Year ahead provides opportunity to improve ties, trade official says
Diplomatic tensions and rising costs mean that an increasing number of Japanese companies are moving to emerging markets elsewhere in the region, a leading Japanese trade official said.
But Shintaro Mine, president of the Japan External Trade Organization in Shanghai, said that the time is right for tensions to ease.
"I think the countries should take advantage of the 35th anniversary of the signing of the Treaty of Peace and Friendship between Japan and China as a window of opportunity to improve relations."
Mine oversees his country's largest government-led foreign trade and investment office outside Japan. A poll conducted by the organization in December suggested that China's attractiveness as a top investment destination was declining.
Of the 8,000 Japanese enterprises surveyed, all with a presence in the Asia-Pacific region, 52.3 percent believed that China would still be an important investment destination in two years. This figure was down from 66.8 percent at the end of 2011.
The fall marked the steepest single drop for a country, Mine said.

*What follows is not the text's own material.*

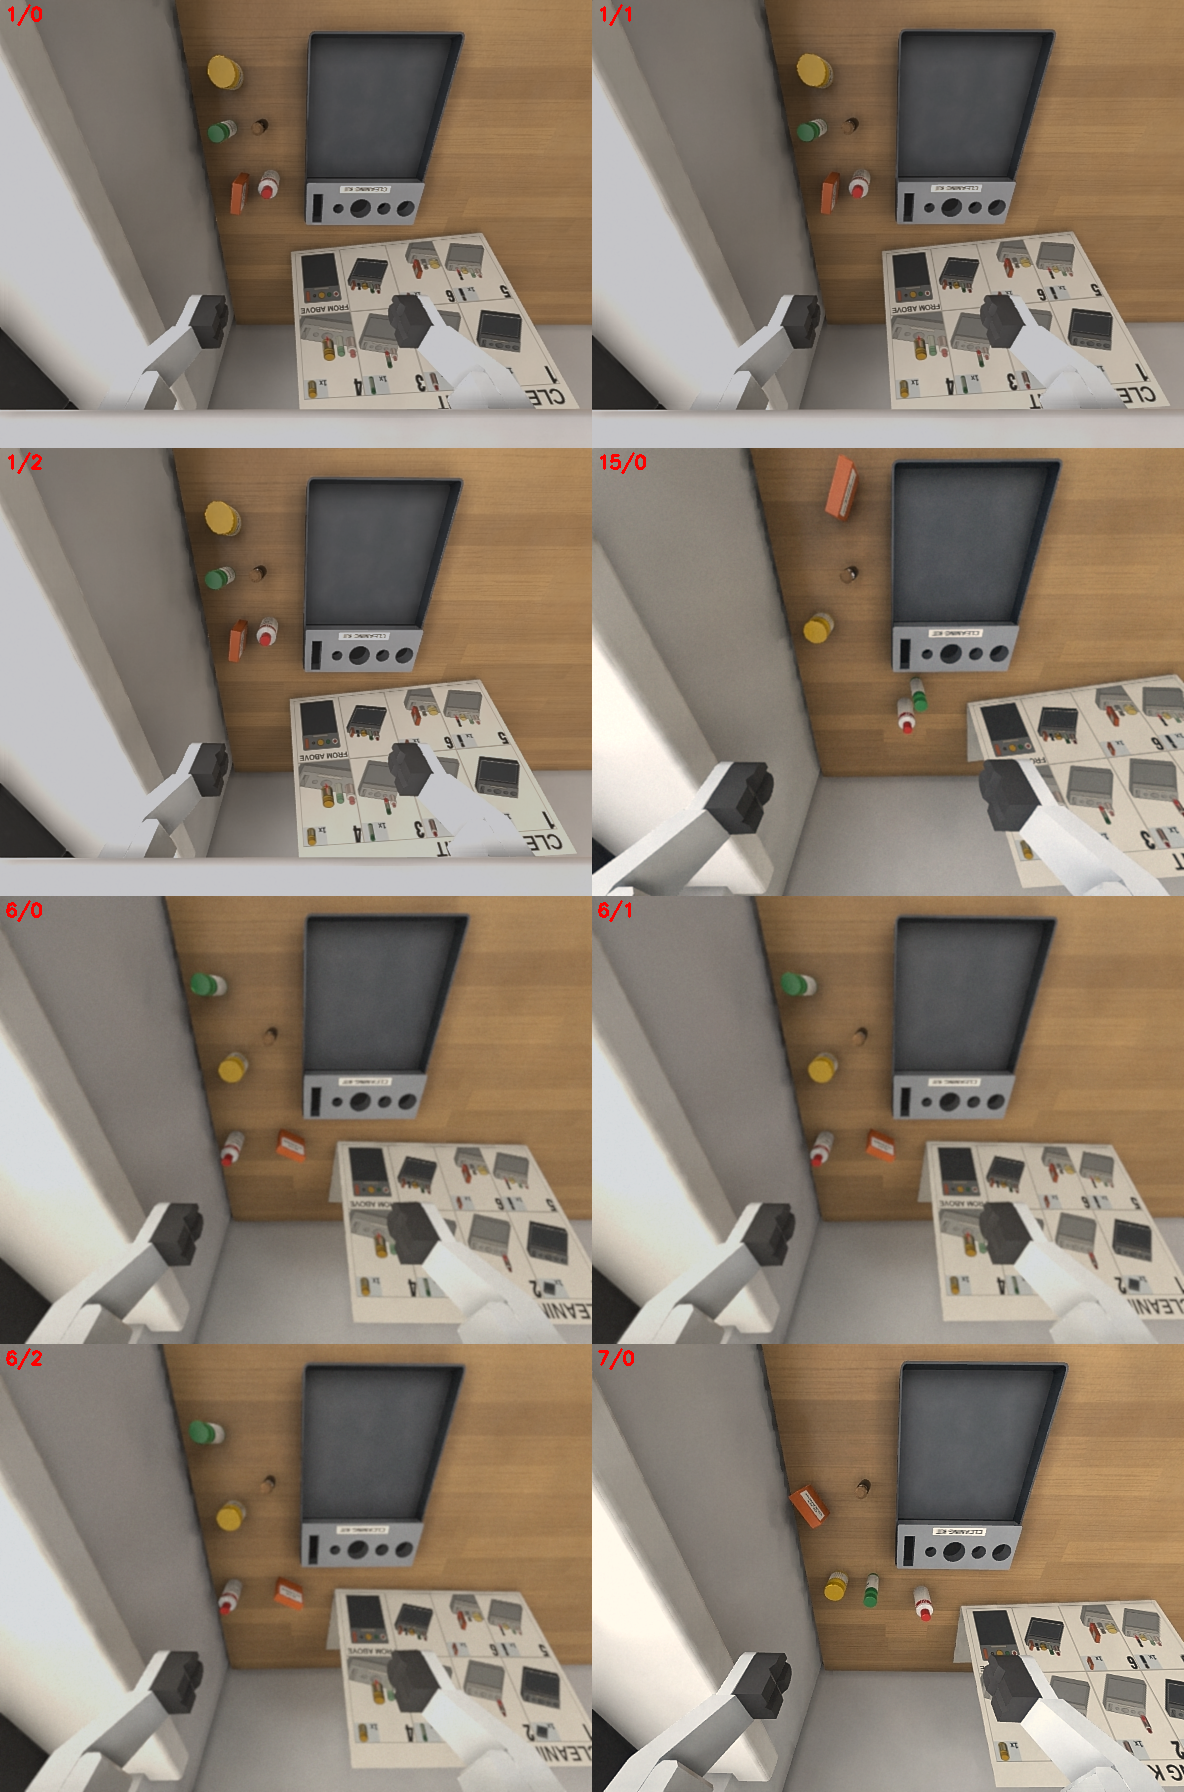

"We noticed a surge in Japanese interest in emerging markets like Cambodia, Myanmar and Laos. There's already intense competition in countries such as Vietnam and Indonesia where Chinese companies have established a foothold," Mine said.
Concerns over China's rising costs have also come into play as higher wages and operating costs deter Japanese investors, he noted.
"Some Japanese firms lost the opportunity to bid for certain government procurement projects in China. These companies have a growing sense of uncertainty about carrying out business in China," he said.
Japan's automobile sector, tourism, agriculture and food exports are among the worst-hit industries since September, Mine noted. As a result, only a fraction of investment projects are being carried out as planned, while most operations have been halted or even completely stopped.